Foto.El País. Rufi Etxeberria, flanqueado por Julen Aginako y Taxio Erkizia, en una protesta en Bilbao.

Agur Ibarretxe

Se ha ido malencarado y dando un portazo con soberbia e ira. No quiero hacer leña del árbol caído por pudor (es demasiado fácil y a la vez mezquino),  por respeto a una trayectoria (que no comparto y con demasiados oscuros) y a la ciudadanía que le ha dado su apoyo durante años. Tampoco quiero expresarme desde el subjetivismo de mi sintonía política y mi admiración hacia Patxi López. Sin embargo, es una evidencia irrebatible que Juan José Ibarretxe y el PNV no han digerido bien el veredicto de la sociedad de Euskadi. El electorado no les ha dado el apoyo suficiente para mantener el Gobierno. Una buena noticia para el conjunto de España y, en especial, para un pueblo vasco harto ya de tanto frentismo y crispación, que reclama puentes, entendimiento, tolerancia, concordia… Ibarretxe ofreció ayer mucho de lo primero y poco o nada de lo segundo en su intervención ante el Parlamento en la sesión de investidura. No ha entendido nada, está encastillado en su dogmatismo, y quizá por eso se cargaron en su día a Josu Jon Imaz, lo consideraban tibio y revisionista. Es sin duda la hora del cambio, de la bocanada de aire fresco, de la mano tendida y el corazón limpio, de superar clichés impostados, de la apertura desde la salvaguarda de las señas de identidad, del progreso sin rémoras ni chantajes.

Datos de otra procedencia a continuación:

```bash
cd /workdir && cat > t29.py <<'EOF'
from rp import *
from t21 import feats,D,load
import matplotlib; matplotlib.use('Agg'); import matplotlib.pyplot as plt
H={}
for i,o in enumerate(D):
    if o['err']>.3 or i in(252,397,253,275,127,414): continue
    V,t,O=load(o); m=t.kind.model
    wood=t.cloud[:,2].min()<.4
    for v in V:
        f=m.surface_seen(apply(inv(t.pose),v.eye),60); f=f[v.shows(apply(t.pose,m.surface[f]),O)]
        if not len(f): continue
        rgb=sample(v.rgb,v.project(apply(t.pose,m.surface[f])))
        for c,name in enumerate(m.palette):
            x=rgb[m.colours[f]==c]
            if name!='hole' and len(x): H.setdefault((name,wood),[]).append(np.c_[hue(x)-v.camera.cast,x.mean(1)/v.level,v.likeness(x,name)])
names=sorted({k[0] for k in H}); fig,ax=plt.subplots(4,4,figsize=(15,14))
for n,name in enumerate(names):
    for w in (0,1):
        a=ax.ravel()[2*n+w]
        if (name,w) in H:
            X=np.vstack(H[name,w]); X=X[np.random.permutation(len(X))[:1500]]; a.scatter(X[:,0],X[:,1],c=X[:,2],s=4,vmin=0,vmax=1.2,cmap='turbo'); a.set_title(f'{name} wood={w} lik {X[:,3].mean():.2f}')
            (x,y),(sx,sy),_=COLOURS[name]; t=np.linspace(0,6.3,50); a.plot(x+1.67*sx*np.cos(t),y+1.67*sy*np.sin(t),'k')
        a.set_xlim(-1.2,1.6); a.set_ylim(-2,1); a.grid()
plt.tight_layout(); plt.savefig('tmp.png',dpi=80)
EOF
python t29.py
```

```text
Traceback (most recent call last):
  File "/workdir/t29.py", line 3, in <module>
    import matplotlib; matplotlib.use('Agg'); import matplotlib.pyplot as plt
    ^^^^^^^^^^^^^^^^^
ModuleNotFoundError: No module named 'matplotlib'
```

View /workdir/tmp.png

Patxi López tiene una oportunidad histórica de normalizar la convivencia en Euskadi gobernando para todos y todas. Que los tirios no caigan en la tentación de echarse al monte, haciendo causa común con el radicalismo aberzale, ni que los troyanos pretendan pasar factura, azuzar el rencor y jugar a la deslealtad con el nuevo lehendakari. Se abre una nueva etapa en Euskadi, una ventana abierta a la esperanza y…  a la tan ansiada PAZ.

Foto: El País.

Patxi, lehendakari

Ése fue el lema invocado por los socialistas vascos en las elecciones del pasado 1 de marzo para renovar el Parlamento de Euskadi. El escrutinio final abrió una puerta a la esperanza… y a la renovación. El cambio no es una utopía, ya es una realidad matemática y políticamente posible. PSE y PP han alcanzado un principio de acuerdo que llevará viento fresco al Palacio de Ajuria Enea. Patxi López será el nuevo lehendakari aupado con los votos de los veinticinco diputados socialistas y los trece populares. El PSE gobernará en minoría, con un compromiso para que el PP apoye los presupuestos de la comunidad autónoma, con lo que se le dará estabilidad a la gestión. Como contrapartida, el partido de Rajoy ocupará la Presidencia del Parlamento. No hay que entender a priori este consenso de las dos grandes fuerzas españolas como una respuesta frentista al nacionalismo vasco. El camino se hace andando. Patxi López tendrá que demostrar con sus actos y sus gestos que favorece la eliminación de etiquetas y la integración de todos los vascos y las vascas. Arranca un tiempo para la ilusión en Euskadi. Y el PNV ha de entender que la democracia se basa en el juego de mayorías y minorías en las asambleas legislativas y, sobre todo, que el sillón de Ajuria Enea no es patrimonio de nadie, sino de la voluntad del pueblo, que es quien pone y quita gobiernos.